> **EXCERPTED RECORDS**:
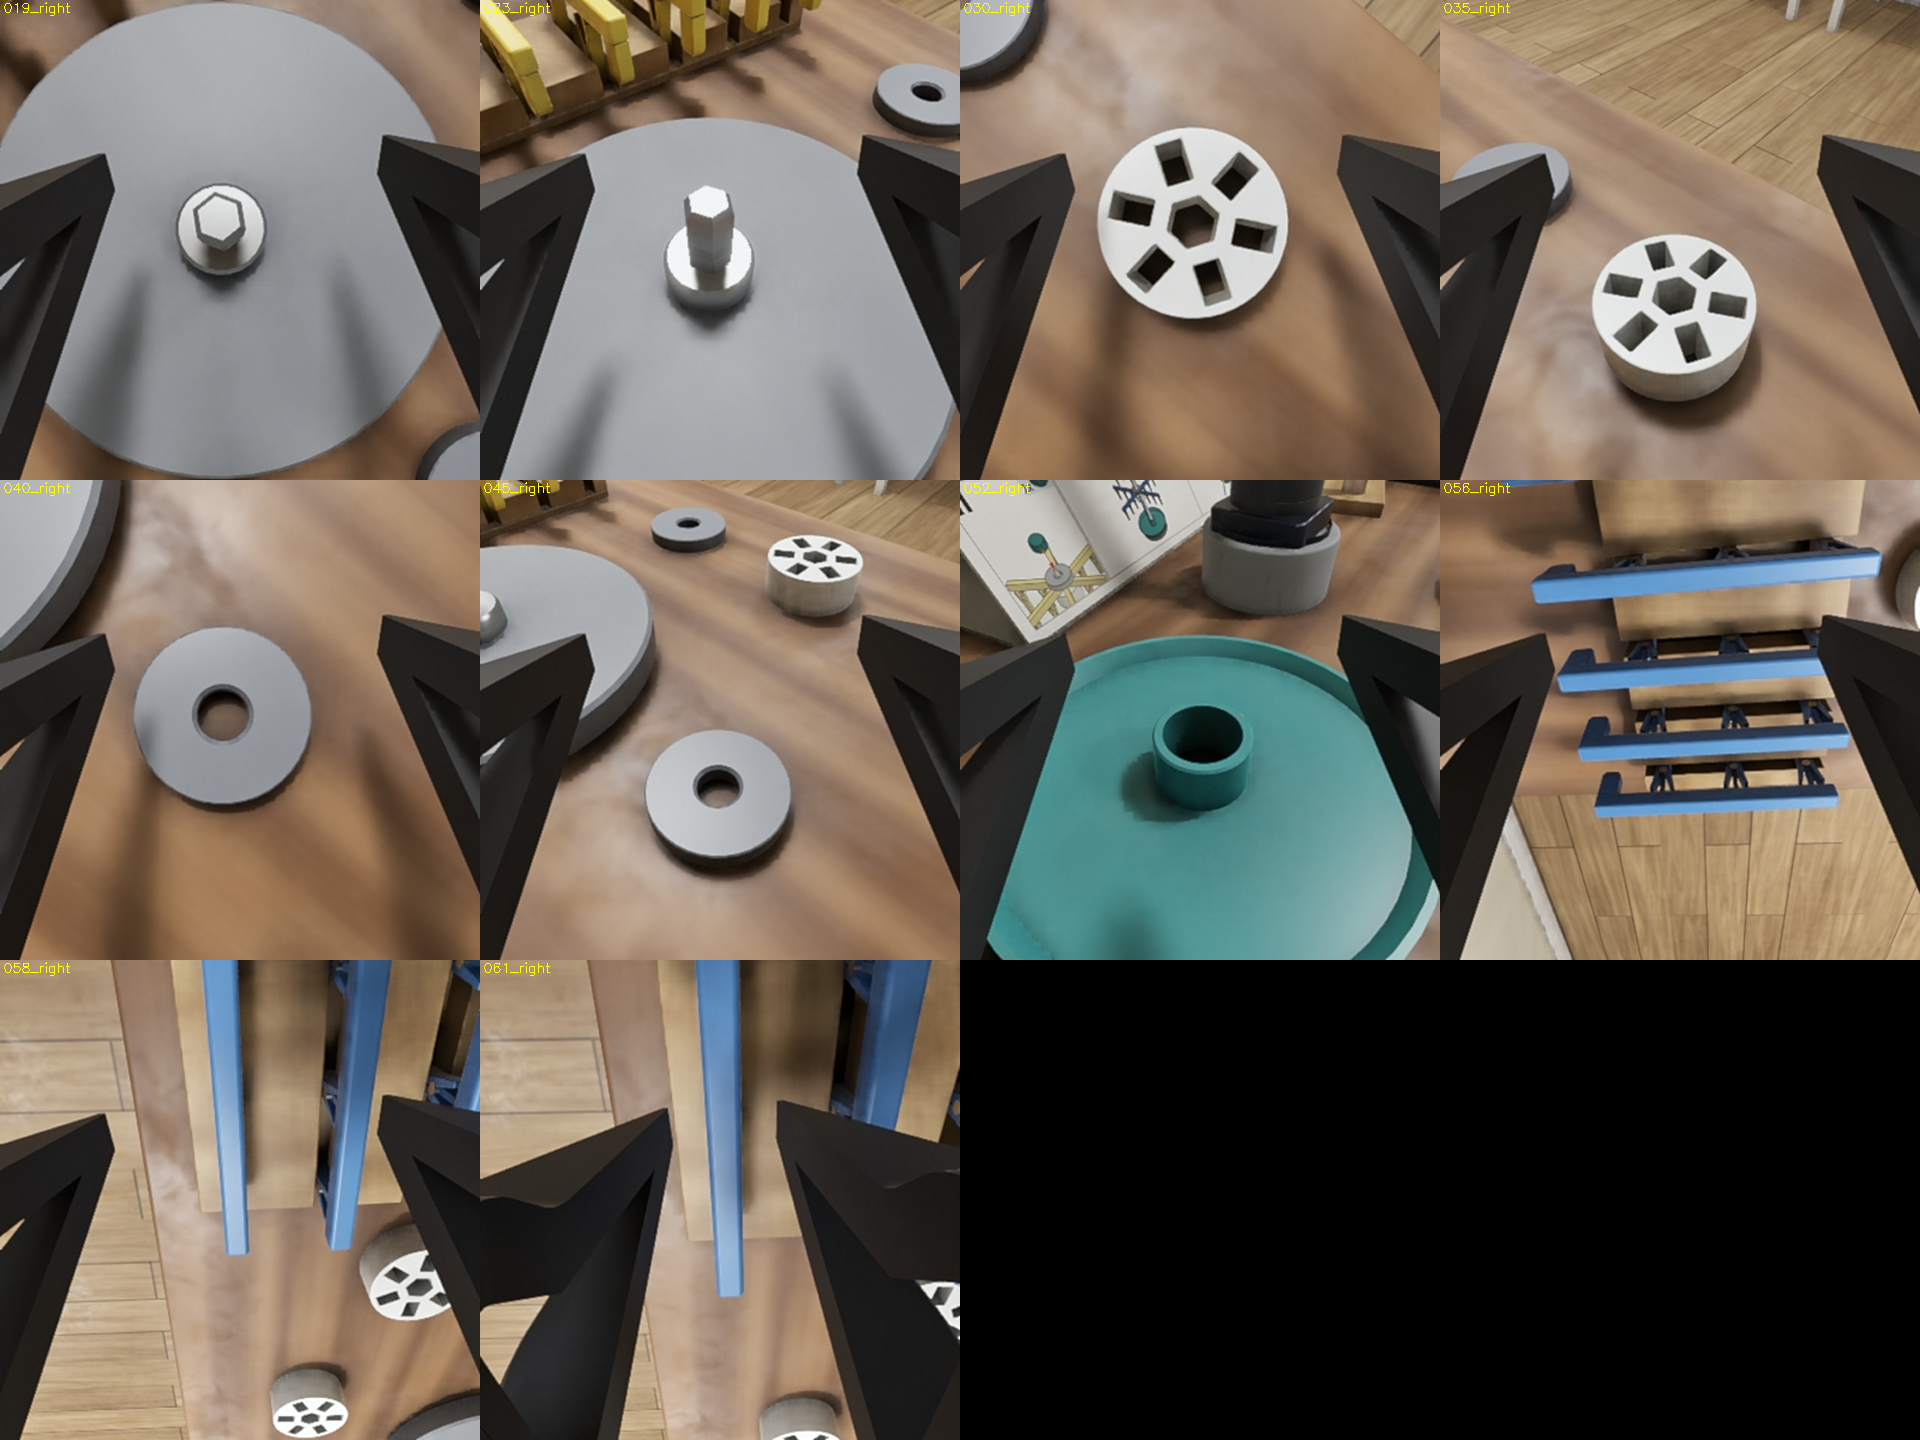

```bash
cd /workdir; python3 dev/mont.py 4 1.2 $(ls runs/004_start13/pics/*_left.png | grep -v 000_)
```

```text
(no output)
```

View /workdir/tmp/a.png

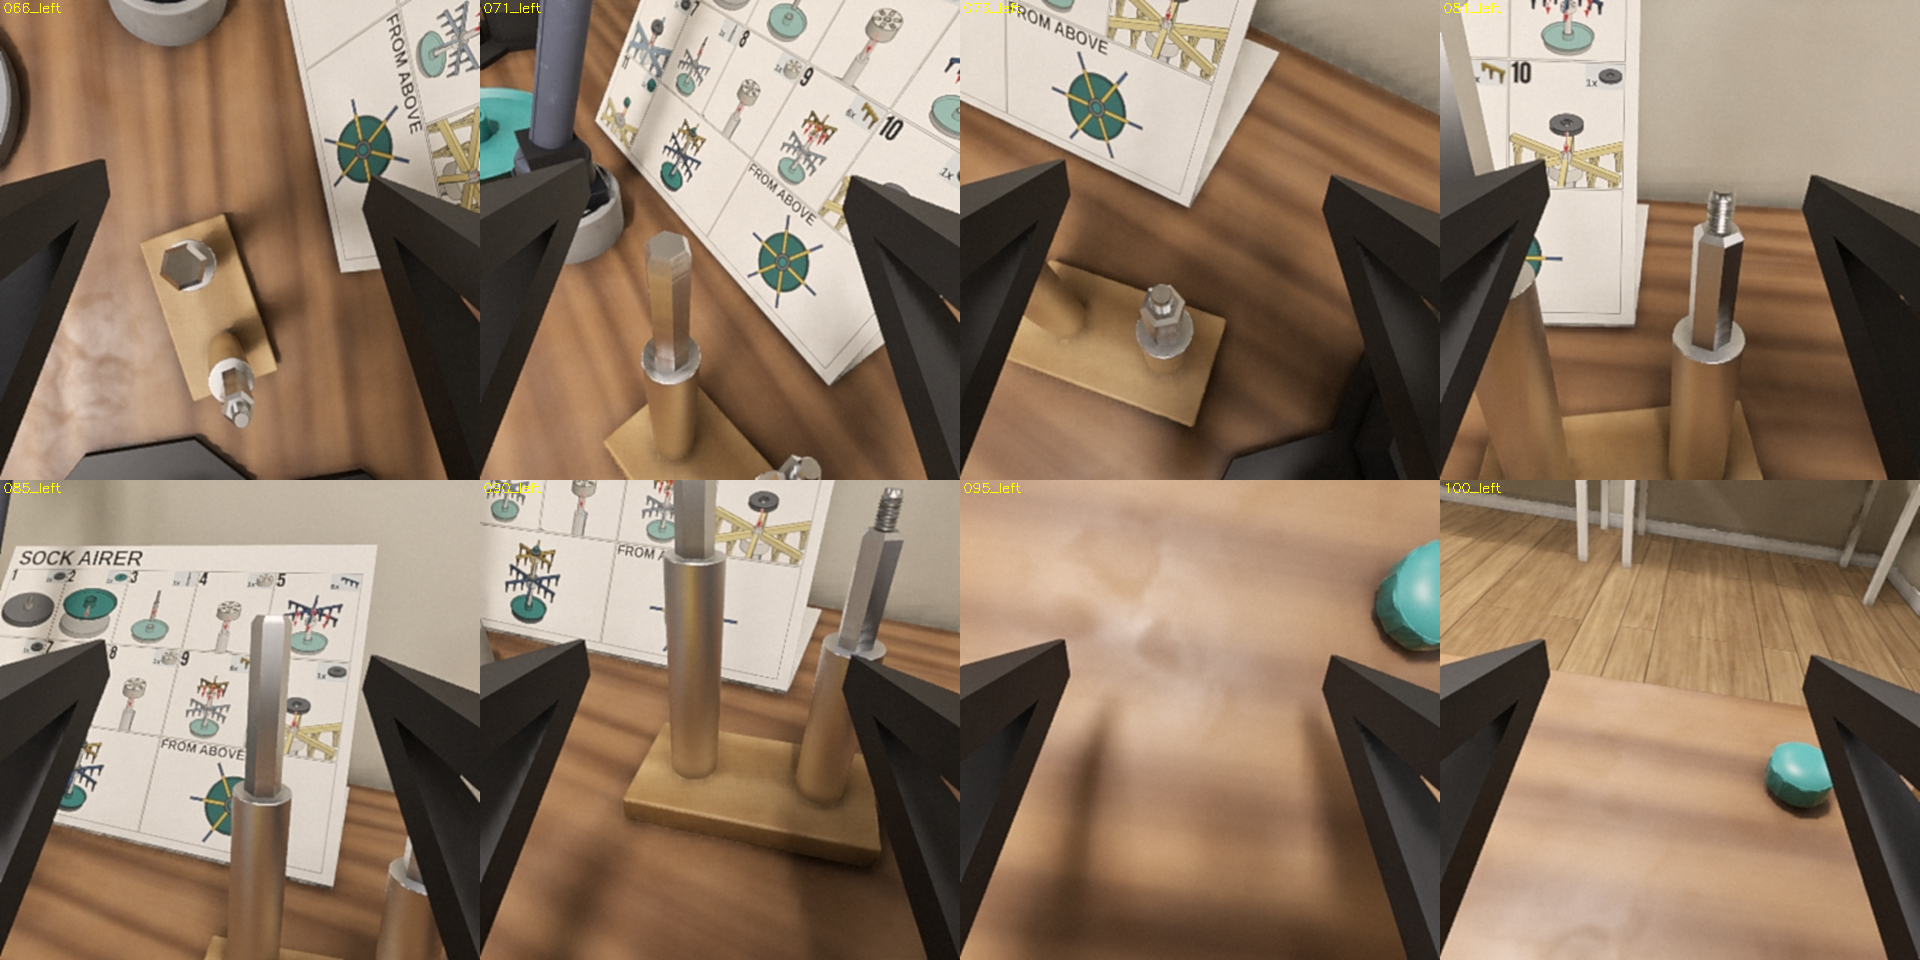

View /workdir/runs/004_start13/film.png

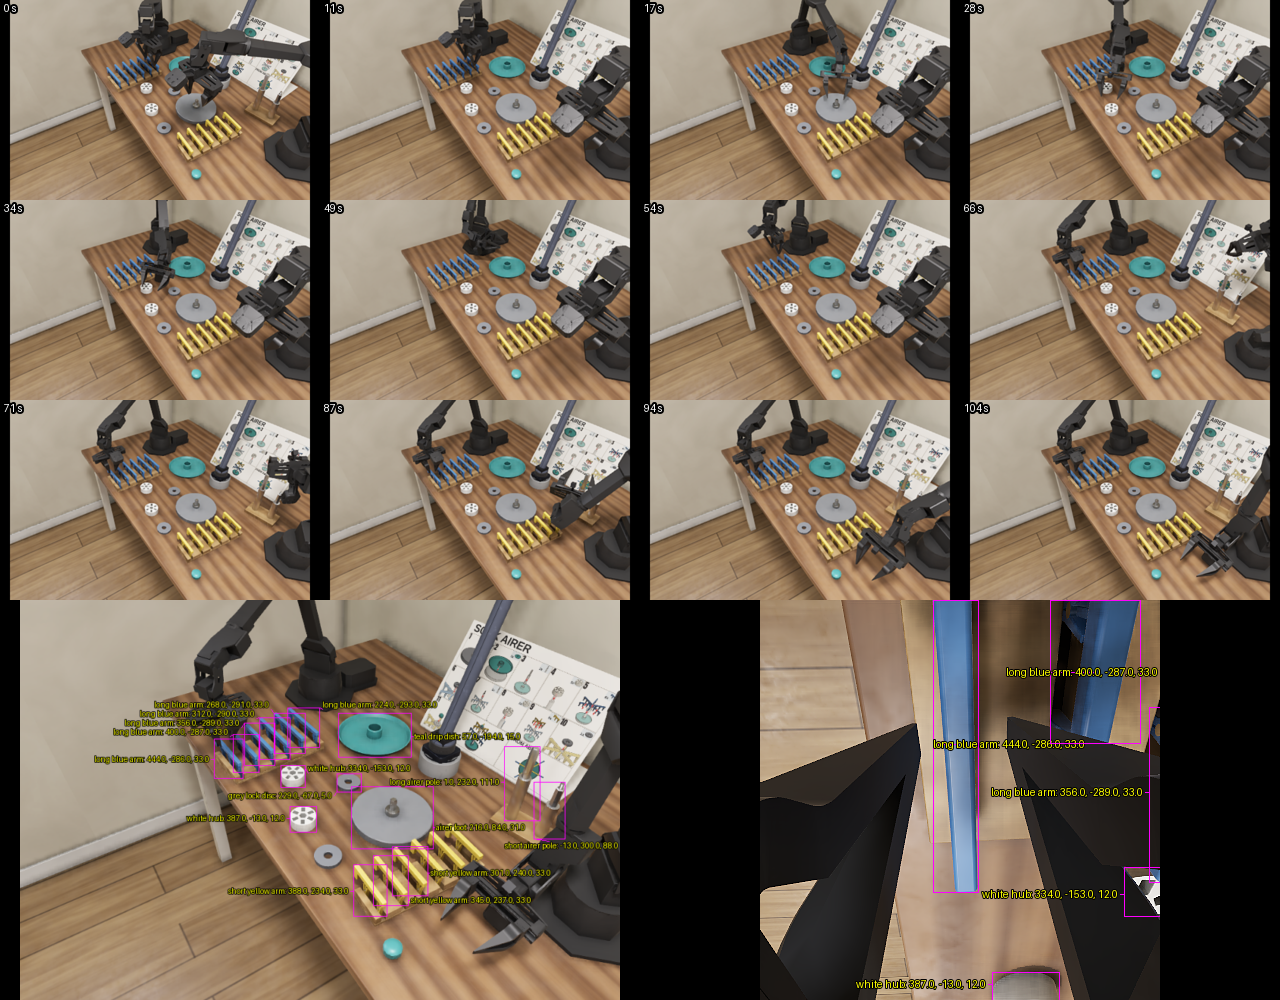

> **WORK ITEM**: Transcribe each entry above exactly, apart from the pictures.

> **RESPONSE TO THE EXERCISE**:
```bash
cd /workdir; python3 dev/mont.py 4 1.2 $(ls runs/004_start13/pics/*_left.png | grep -v 000_)
```

```text
(no output)
```

View /workdir/tmp/a.png


View /workdir/runs/004_start13/film.png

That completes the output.